方法:MEDLINE,Embase,和CochraneLibrary数据库搜索RCTs的间接和直接治疗比较,(1)包括许可的upadacitinib剂量;(2)研究了7种情况中的任何一种;(3)报告了任何不良事件(AE),严重不良事件(SAE),导致停药的不良事件,主要不良心血管事件,静脉血栓栓塞,恶性肿瘤,感染或严重感染,和死亡;(4)在2018年1月至2022年8月之间发布。
结果:共有25项研究符合纳入条件。SAEs,导致停药的不良事件,和任何AE都被普遍研究。RA是研究最多的疾病,其次是AD和UC。大多数研究(16/25,64%)报告了upadacitinib和其他积极治疗之间的研究安全性结果没有统计学上的显着差异(例如,肿瘤坏死因子阻滞剂,白细胞介素受体拮抗剂,整合素受体拮抗剂,T细胞共刺激调节剂),或安慰剂(安慰剂±甲氨蝶呤或外用皮质类固醇)。其他研究(9/25,36%)报告了混合结果,没有统计学上的显着差异,并且在统计上更高(8/25,32%)或更低的比率(1/25,4%)upadacitinib。
结论:大多数研究表明,与RA患者的积极治疗或安慰剂相比,upadacitinib在研究的安全性结果上没有统计学上的显着差异,PsA,AS,AD,UC,和CD。一些研究报告了更高的比率,但研究结果与有限的解释不一致.
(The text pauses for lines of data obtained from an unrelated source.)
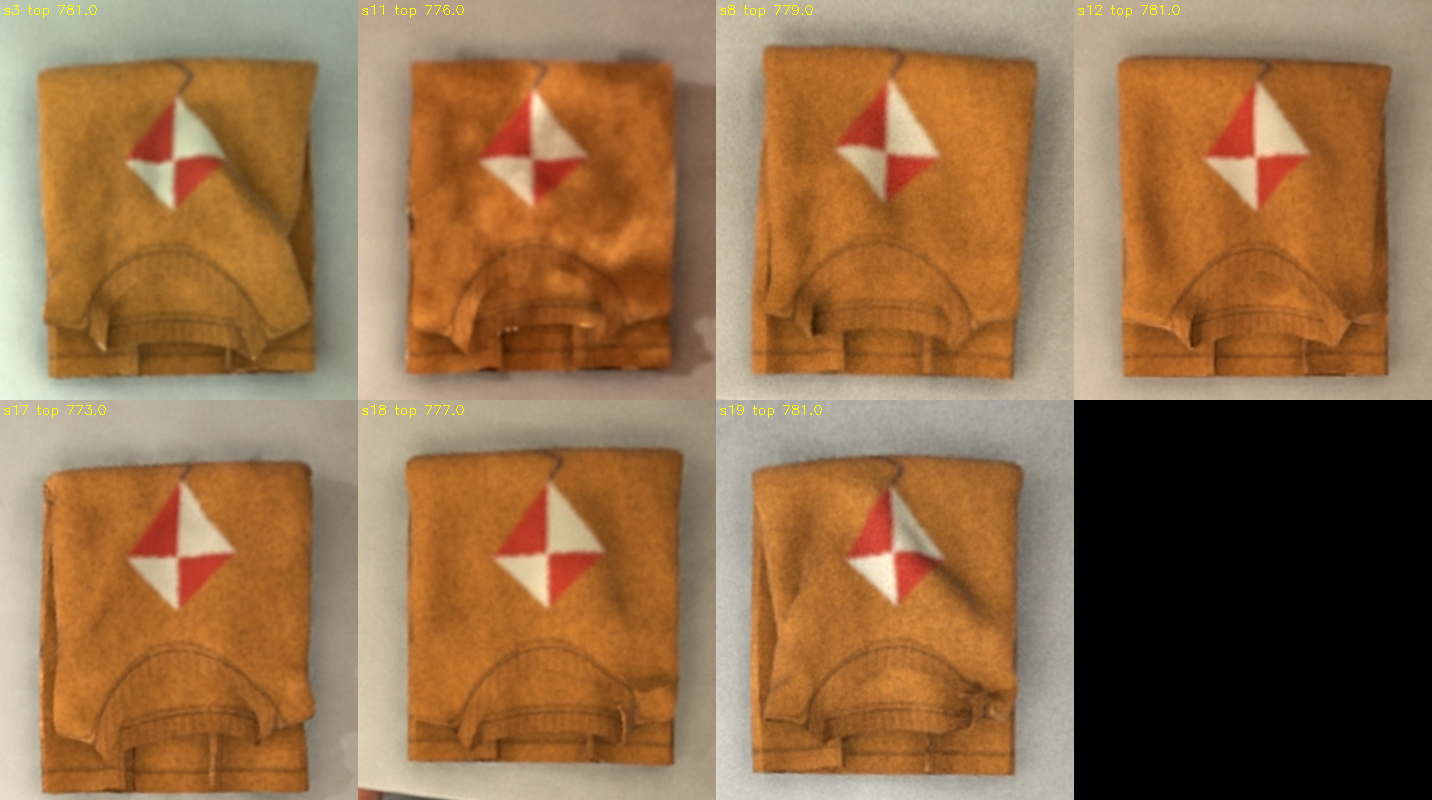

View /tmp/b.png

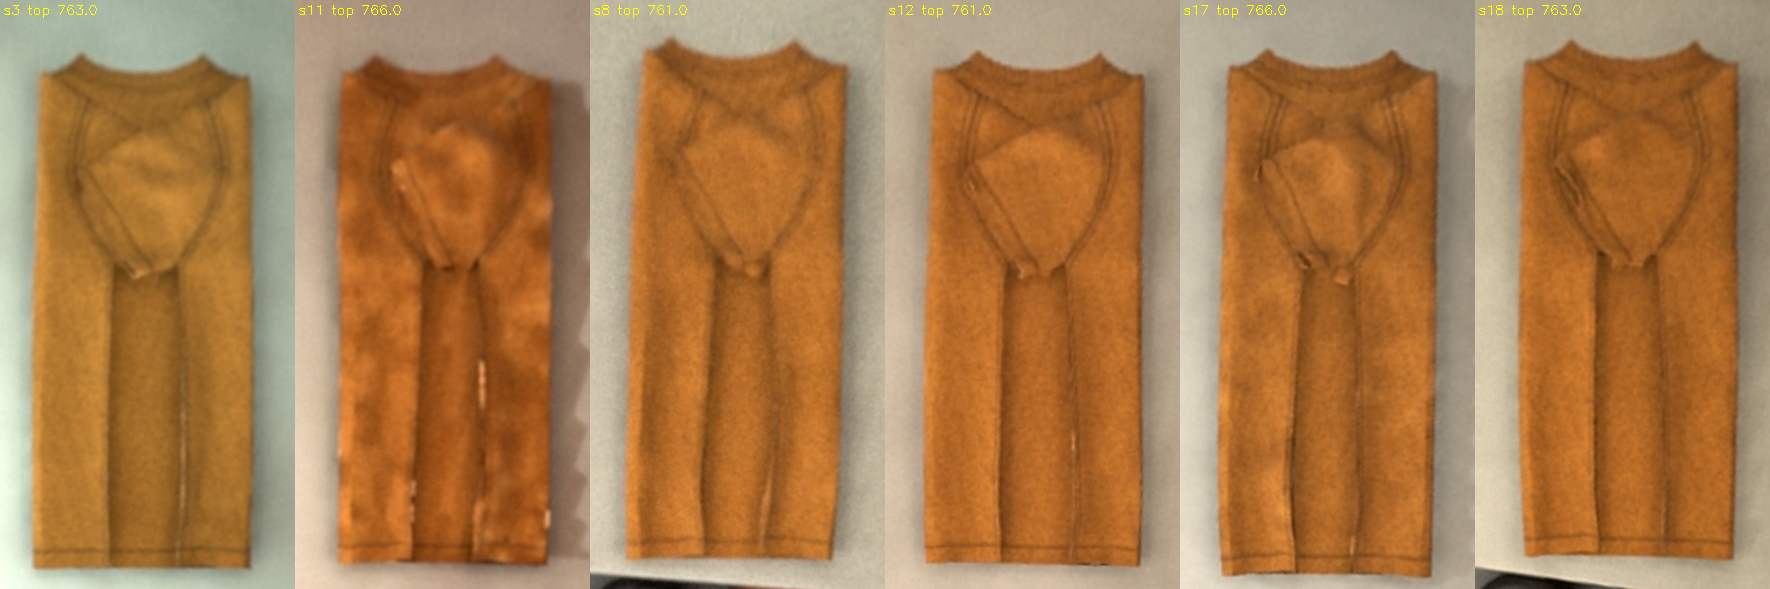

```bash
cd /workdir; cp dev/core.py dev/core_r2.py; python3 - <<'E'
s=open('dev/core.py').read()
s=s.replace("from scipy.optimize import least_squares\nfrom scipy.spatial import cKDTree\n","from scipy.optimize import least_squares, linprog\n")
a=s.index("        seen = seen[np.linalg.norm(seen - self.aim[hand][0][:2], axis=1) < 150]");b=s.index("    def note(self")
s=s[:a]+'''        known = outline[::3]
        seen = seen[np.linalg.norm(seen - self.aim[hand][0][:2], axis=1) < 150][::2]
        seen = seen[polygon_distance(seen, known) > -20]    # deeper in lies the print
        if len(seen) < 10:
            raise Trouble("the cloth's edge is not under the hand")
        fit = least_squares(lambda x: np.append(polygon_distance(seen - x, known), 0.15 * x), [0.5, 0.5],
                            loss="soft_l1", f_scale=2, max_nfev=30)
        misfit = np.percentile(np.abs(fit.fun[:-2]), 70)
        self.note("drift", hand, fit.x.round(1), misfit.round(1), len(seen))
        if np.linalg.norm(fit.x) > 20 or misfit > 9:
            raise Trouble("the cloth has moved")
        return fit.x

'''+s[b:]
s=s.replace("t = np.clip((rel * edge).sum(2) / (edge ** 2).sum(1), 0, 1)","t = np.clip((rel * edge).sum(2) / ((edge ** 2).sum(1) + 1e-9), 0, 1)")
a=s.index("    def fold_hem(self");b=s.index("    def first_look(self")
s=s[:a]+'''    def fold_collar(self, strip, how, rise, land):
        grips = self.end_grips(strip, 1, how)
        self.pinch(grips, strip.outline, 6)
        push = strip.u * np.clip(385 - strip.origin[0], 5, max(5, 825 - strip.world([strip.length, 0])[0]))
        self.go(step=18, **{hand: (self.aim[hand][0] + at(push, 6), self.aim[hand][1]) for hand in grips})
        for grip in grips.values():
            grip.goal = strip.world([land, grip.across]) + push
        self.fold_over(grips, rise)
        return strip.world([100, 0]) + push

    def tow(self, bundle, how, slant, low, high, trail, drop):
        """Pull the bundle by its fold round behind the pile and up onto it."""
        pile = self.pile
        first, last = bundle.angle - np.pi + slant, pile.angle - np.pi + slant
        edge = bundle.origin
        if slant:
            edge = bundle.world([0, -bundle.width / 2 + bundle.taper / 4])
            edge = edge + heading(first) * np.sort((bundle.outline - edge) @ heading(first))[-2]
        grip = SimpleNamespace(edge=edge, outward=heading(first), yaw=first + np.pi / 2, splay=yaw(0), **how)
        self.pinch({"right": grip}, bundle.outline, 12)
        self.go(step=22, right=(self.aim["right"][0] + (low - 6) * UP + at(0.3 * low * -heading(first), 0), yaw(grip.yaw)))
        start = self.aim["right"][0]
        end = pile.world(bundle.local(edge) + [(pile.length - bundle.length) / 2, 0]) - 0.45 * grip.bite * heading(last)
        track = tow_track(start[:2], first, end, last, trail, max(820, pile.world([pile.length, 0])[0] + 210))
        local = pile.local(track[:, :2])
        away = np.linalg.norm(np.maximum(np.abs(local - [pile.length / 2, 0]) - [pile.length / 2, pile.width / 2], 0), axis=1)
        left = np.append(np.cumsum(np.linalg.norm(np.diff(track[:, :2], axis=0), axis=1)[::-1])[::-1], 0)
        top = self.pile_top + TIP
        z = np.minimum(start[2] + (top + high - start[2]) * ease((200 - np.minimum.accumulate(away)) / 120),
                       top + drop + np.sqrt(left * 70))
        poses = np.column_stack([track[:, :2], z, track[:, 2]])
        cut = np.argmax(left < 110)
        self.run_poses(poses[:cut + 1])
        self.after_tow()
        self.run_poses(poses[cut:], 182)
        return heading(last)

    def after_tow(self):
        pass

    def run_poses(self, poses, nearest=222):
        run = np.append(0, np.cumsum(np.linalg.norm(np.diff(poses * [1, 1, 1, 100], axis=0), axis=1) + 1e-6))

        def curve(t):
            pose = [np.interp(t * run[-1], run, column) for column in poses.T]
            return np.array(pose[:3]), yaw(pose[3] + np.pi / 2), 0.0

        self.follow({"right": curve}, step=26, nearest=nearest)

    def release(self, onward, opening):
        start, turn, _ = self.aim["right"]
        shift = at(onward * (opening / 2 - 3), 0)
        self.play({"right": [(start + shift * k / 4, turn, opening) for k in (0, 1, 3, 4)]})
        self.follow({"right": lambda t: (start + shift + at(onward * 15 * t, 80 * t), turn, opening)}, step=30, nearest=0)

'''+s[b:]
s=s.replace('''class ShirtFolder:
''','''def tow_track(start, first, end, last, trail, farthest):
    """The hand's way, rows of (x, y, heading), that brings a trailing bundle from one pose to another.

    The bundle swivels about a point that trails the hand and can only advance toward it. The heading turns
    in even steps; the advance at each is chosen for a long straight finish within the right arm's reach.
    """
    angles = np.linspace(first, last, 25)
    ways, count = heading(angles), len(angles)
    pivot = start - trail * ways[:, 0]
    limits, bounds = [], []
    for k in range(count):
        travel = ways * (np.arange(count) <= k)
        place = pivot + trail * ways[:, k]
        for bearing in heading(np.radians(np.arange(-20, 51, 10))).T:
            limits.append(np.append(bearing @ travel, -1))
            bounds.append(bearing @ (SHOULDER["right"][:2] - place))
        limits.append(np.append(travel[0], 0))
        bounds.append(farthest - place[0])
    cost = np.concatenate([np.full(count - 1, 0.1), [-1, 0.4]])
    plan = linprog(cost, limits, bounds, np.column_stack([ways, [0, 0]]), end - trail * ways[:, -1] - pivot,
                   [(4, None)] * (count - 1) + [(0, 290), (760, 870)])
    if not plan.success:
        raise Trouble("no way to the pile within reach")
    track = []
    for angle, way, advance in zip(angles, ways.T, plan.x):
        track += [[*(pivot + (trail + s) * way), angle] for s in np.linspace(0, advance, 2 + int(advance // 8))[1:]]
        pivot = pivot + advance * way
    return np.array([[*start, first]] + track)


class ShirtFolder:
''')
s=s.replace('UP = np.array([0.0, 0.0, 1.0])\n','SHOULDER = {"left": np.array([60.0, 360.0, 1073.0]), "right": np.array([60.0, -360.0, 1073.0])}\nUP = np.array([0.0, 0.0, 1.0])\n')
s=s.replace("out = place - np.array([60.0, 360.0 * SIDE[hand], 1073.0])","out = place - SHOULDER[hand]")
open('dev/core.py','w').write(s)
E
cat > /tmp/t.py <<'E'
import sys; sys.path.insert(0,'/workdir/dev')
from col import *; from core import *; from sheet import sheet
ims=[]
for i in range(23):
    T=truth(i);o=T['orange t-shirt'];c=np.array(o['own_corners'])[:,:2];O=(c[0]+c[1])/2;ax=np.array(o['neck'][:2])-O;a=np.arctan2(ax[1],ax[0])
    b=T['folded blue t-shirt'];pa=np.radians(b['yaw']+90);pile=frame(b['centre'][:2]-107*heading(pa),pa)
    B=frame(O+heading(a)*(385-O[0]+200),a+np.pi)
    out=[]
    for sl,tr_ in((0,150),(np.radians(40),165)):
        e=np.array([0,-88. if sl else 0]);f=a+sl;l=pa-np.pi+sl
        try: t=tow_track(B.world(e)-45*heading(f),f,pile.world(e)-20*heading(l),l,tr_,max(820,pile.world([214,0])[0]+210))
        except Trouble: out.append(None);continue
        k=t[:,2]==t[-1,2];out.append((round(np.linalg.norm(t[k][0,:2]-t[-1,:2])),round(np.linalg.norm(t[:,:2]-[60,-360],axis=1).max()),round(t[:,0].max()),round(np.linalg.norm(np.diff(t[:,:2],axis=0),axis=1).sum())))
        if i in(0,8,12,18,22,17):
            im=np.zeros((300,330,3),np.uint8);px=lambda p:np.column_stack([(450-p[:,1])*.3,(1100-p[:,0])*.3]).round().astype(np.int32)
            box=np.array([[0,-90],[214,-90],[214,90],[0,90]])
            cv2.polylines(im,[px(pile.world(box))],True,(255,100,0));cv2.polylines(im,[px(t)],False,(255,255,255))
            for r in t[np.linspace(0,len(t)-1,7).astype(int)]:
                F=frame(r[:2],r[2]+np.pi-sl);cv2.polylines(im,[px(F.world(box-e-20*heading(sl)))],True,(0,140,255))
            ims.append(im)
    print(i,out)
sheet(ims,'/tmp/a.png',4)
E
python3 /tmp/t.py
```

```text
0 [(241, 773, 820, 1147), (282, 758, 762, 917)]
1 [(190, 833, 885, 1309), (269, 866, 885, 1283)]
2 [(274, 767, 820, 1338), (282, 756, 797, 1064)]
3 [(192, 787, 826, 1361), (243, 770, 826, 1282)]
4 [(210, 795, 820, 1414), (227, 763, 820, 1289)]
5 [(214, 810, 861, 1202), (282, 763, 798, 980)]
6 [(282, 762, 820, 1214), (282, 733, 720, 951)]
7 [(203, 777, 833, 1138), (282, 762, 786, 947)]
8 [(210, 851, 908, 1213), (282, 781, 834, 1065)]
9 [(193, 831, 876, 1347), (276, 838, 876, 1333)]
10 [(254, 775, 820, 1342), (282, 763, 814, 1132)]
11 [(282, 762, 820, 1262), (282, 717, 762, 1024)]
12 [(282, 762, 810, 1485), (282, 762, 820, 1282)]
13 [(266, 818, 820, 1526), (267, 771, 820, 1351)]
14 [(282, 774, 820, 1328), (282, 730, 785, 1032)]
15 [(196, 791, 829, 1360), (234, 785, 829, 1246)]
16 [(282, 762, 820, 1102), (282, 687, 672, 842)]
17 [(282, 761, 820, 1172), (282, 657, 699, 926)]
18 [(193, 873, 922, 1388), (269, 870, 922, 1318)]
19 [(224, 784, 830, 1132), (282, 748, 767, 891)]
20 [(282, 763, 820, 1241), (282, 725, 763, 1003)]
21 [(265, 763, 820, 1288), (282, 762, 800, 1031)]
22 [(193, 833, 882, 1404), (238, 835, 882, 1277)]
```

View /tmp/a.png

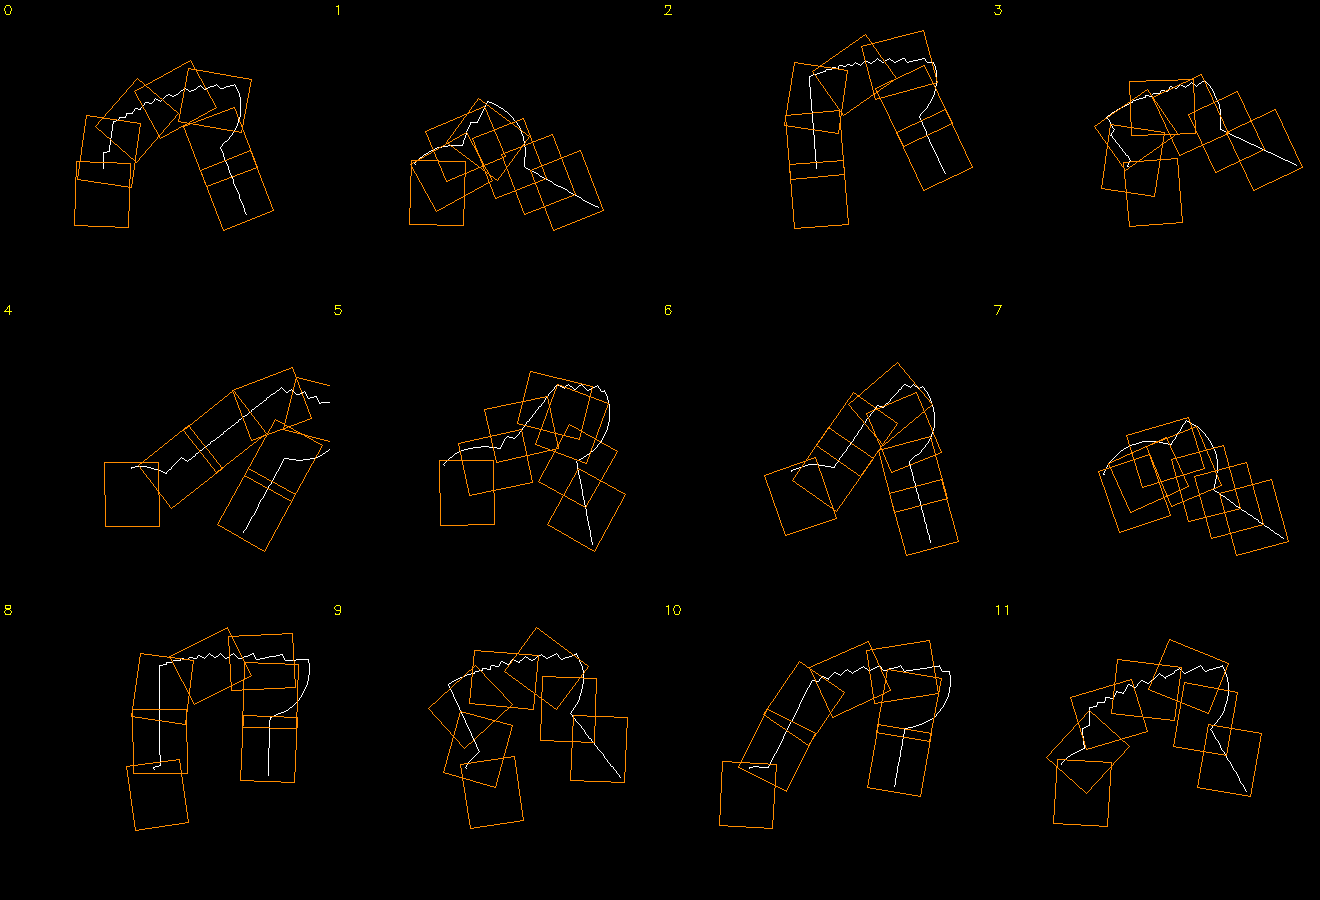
方法:MEDLINE,Embase,和CochraneLibrary数据库搜索RCTs的间接和直接治疗比较,(1)包括许可的upadacitinib剂量;(2)研究了7种情况中的任何一种;(3)报告了任何不良事件(AE),严重不良事件(SAE),导致停药的不良事件,主要不良心血管事件,静脉血栓栓塞,恶性肿瘤,感染或严重感染,和死亡;(4)在2018年1月至2022年8月之间发布。
结果:共有25项研究符合纳入条件。SAEs,导致停药的不良事件,和任何AE都被普遍研究。RA是研究最多的疾病,其次是AD和UC。大多数研究(16/25,64%)报告了upadacitinib和其他积极治疗之间的研究安全性结果没有统计学上的显着差异(例如,肿瘤坏死因子阻滞剂,白细胞介素受体拮抗剂,整合素受体拮抗剂,T细胞共刺激调节剂),或安慰剂(安慰剂±甲氨蝶呤或外用皮质类固醇)。其他研究(9/25,36%)报告了混合结果,没有统计学上的显着差异,并且在统计上更高(8/25,32%)或更低的比率(1/25,4%)upadacitinib。
结论:大多数研究表明,与RA患者的积极治疗或安慰剂相比,upadacitinib在研究的安全性结果上没有统计学上的显着差异,PsA,AS,AD,UC,和CD。一些研究报告了更高的比率,但研究结果与有限的解释不一致.